The test to be applied in determining whether a directed verdict is proper has been repeated in a long line of Maine cases.

"No citation of authority is necessary to establish the principle that in testing the propriety of a directed verdict the evidence must be viewed in the light most favorable to the party against whom the verdict is directed, and if any reasonable view of the evidence will allow recovery, the jury should act upon *104 it." Cogswell v. Warren Brothers Road Co. (Me.1967), 229 A.2d 215, 220.

With this rule in mind, we must view the evidence, "including every justifiable inference," in the light most favorable to the plaintiff so that we may decide whether by any reasonable view of this evidence a jury verdict for the plaintiff could be sustained. MacLean v.

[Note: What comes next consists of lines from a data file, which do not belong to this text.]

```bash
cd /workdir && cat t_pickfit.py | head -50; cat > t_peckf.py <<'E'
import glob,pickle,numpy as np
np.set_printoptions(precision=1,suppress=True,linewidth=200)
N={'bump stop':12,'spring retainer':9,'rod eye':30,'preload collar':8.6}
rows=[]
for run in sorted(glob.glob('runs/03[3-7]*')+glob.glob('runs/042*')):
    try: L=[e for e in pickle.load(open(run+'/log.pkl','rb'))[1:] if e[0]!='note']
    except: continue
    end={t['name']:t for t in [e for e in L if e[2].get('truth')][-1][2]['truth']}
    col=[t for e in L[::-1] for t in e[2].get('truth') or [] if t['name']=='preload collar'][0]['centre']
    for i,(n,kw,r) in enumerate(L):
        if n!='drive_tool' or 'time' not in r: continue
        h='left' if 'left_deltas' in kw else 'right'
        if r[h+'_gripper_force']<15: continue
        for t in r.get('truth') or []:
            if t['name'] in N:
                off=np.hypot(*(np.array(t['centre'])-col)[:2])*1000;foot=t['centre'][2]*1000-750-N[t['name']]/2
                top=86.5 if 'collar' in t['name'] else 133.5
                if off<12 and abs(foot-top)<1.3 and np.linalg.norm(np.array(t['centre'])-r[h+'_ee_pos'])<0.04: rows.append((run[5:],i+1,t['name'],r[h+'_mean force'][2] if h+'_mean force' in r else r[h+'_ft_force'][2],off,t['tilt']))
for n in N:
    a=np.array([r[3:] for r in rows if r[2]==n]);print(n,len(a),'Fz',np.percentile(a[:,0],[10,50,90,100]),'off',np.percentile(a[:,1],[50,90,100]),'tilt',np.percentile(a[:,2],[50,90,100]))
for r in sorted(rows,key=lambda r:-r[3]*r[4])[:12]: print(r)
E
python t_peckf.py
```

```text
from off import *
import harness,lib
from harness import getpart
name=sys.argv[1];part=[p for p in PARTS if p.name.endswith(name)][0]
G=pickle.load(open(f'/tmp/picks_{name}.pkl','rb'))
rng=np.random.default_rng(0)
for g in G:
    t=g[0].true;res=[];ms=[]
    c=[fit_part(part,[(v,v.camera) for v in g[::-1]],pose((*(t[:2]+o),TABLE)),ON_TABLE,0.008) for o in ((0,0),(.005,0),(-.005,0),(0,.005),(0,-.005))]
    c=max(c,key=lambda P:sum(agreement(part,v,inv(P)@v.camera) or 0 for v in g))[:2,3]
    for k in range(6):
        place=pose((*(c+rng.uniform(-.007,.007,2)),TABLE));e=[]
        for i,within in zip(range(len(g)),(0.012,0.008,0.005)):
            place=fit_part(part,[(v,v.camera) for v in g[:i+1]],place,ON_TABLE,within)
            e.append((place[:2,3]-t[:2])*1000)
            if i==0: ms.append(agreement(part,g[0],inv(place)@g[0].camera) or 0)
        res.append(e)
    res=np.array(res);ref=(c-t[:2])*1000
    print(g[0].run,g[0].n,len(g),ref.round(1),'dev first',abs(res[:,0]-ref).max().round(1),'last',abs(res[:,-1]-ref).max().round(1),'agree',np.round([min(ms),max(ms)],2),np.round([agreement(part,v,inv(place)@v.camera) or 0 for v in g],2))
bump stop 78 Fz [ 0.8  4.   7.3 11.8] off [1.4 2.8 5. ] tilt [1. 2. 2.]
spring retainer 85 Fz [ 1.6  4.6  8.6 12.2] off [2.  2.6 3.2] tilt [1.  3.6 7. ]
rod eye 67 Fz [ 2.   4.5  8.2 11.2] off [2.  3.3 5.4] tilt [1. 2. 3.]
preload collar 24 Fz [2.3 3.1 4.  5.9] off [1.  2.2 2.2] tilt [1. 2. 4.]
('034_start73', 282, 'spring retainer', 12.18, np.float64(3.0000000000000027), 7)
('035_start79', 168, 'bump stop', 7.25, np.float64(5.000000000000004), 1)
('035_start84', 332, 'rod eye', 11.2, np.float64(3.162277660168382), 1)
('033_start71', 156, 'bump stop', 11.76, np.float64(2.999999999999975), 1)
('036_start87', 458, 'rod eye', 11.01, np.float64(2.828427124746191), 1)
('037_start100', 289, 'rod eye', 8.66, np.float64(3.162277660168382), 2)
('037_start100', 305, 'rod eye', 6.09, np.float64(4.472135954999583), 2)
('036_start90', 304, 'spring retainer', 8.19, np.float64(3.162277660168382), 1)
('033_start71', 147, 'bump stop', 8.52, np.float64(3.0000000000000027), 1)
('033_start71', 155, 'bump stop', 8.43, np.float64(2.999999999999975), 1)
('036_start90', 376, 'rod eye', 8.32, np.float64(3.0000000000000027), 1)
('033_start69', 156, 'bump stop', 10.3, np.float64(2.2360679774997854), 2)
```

Jack (1964), 160 Me. 93, 100, 198 A.2d 1, 5.

Upon the evidence presented, the jury would have been warranted in finding the following facts.

On February 8, 1969, Charles Boetsch, with two acquaintances, attended a snowmobile race at the Union Fairgrounds conducted under the auspices of the defendant, Rockland Jaycees. Plaintiff paid the required admission charge, received a brochure, and proceeded to the track area to watch the scheduled racing events. After he had watched one or two events, he went to the refreshment stand on the premises. While returning to the track area, his attention was diverted by an acquaintance standing near the fence. Plaintiff stopped to talk with him and after a few minutes had passed, a riderless snowmobile came over the adjacent snowbank and fence, striking and injuring the plaintiff and two others.

The scene of the accident was an "off-limits" area, just outside a curved part of the oval track. The track was separated from this area by a wire fence approximately five feet high, and had been plowed by the defendant in such a manner as to pile the snow against the fence, creating a banked curve. The plowed snow nearly equaled the fence in height.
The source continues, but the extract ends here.